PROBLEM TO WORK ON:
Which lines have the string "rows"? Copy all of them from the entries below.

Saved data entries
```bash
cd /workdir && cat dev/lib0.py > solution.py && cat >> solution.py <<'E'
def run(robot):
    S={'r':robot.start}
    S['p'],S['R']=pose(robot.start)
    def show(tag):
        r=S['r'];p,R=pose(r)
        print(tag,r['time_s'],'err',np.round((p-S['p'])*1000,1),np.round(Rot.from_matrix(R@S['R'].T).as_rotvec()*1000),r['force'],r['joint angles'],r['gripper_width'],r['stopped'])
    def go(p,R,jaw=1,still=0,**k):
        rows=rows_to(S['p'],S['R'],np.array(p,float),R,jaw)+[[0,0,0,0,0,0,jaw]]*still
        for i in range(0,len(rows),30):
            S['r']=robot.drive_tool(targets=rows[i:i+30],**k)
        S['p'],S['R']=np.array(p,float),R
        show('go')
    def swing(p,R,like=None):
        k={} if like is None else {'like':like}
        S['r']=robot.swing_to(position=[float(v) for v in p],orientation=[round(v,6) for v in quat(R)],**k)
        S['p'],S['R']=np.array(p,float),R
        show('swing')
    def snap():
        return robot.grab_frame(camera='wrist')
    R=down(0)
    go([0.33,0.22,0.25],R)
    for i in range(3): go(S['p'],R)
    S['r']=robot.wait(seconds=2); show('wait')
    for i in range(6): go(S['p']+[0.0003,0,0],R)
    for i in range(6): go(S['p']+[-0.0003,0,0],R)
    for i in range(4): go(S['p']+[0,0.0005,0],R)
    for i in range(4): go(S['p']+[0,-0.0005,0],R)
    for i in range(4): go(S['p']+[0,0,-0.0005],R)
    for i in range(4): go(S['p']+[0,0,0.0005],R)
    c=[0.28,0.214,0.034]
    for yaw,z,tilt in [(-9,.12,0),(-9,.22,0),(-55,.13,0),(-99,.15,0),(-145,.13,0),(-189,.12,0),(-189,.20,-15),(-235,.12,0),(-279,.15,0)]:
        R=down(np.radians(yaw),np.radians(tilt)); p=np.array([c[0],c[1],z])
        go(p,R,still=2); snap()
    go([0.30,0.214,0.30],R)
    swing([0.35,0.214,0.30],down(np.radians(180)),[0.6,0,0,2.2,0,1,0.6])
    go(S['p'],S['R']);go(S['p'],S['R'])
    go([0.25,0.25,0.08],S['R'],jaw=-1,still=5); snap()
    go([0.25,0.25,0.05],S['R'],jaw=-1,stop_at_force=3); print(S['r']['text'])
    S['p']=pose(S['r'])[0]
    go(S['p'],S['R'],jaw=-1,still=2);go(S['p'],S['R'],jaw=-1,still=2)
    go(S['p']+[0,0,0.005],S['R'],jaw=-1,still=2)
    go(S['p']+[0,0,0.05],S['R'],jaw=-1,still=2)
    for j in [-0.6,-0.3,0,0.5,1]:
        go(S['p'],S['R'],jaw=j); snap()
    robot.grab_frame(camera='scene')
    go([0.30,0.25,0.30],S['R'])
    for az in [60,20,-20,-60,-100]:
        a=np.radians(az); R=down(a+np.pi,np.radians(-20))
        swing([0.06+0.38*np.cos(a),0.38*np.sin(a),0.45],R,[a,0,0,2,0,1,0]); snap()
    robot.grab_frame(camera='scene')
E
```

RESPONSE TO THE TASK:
        rows=rows_to(S['p'],S['R'],np.array(p,float),R,jaw)+[[0,0,0,0,0,0,jaw]]*still
        for i in range(0,len(rows),30):
            S['r']=robot.drive_tool(targets=rows[i:i+30],**k)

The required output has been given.